4. You are the agents in the construction of a responsible and solidary international community that can live in assiduous harmony and fruitful security: a family of nations in which all individuals and all peoples can obtain total fulfilment, both in the enrichment of spiritual values, as well as in the development of improved living conditions. Indeed, peace, which is essentially a work of justice, finds its way and its strength in the promotion of development. However, this development is not limited to quantitative economic growth, but hastens, first of all, total social development, under the forms of a better distribution of wealth and improvement of living conditions - both spiritual and material - of each individual and of all people.

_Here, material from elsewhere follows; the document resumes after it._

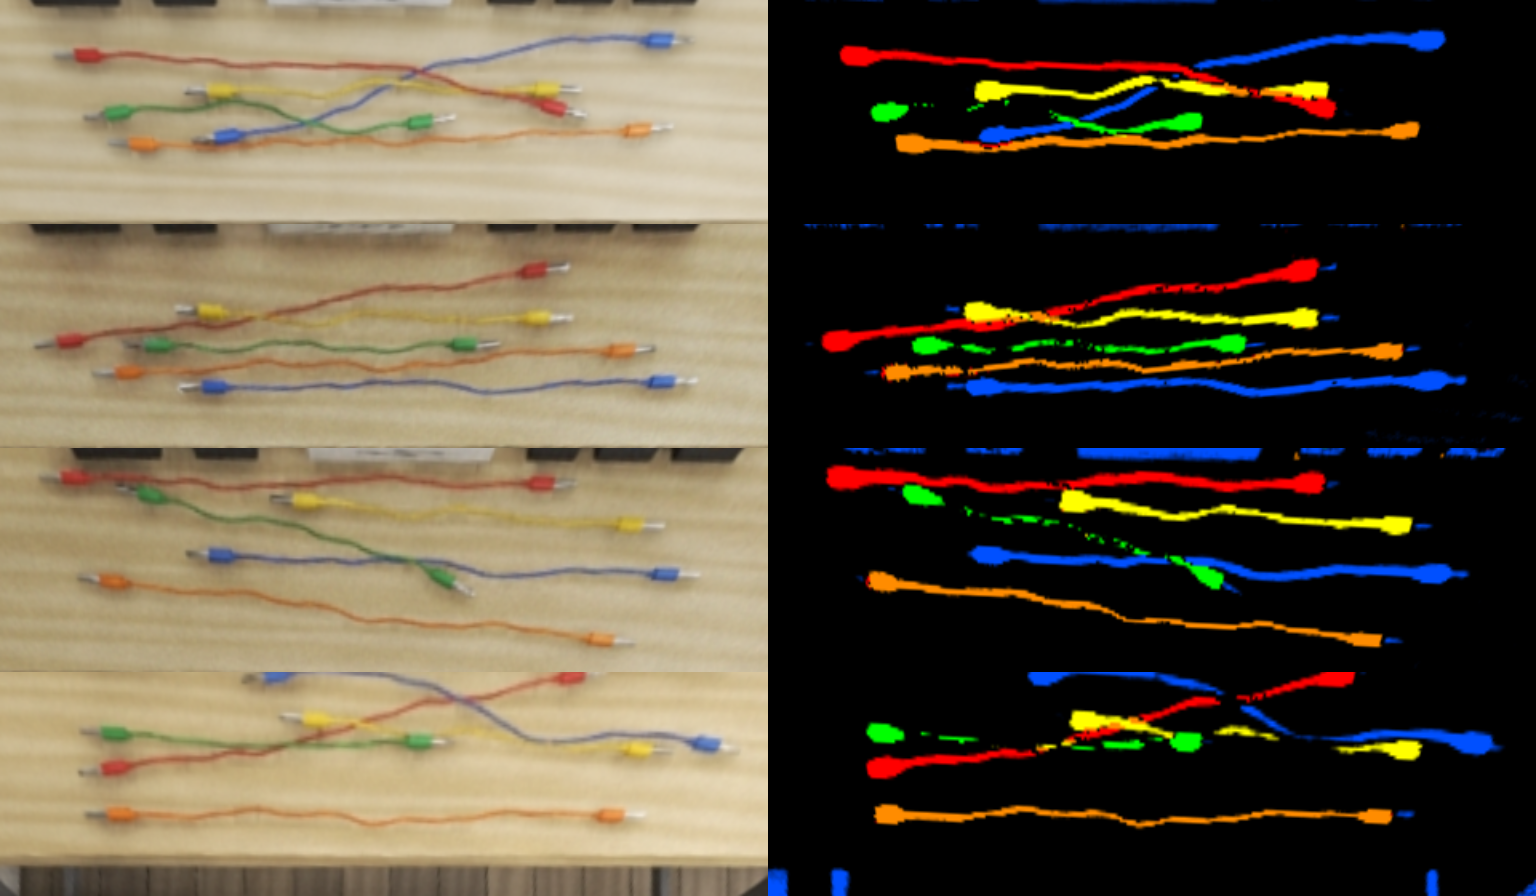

The extreme poverty that still burdens many countries is an insult to the whole of humanity. The abysmal gaps between rich and poor countries are incorruptible with the divine plan for everyone's just and equitable sharing in the goods of creation. Furthermore, underdevelopment, as you well know, is one of the causes of the serious social and political instability of many countries afflicted by it. lt is a fact that these factors of instability affect not only the less developed countries, but they are also the cause of other larger conflicts which can threaten international peace.

5. Among these factors of instability that afflict today's world, particularly the developing countries, is the heavy burden of the foreign debt. The imbalance between the amount of the debt and the ability to repay it, the difference between the sum given to the borrowers and the profits demanded by the creditors, cause very serious harm to many poor countries. The enormous burden of that debt puts these countries in danger of frustrating their legitimate aspirations to the development which is their due.

The Holy See cannot but encourage all those initiatives directed towards solving, according to the criteria of justice and equity. this serious problem, whose consequences affect above all the poorest and the most needy.

Your Excellencies, Ladies and Gentlemen: I can assure you that you will always find in the Holy See an attentive interlocutor in everything related to world peace and the problems that concern the international community. In ending this meeting, I heartily want to thank you for your presence, while at the same time expressing my most sincere wishes for the integral prosperity of your countries, for the attainment of the objectives of the institutions which you represent, for the success of your mission in Bolivia and for the happiness of your loved ones.


*L'Osservatore Romano. Weekly Edition in English n.23 p.5, 6.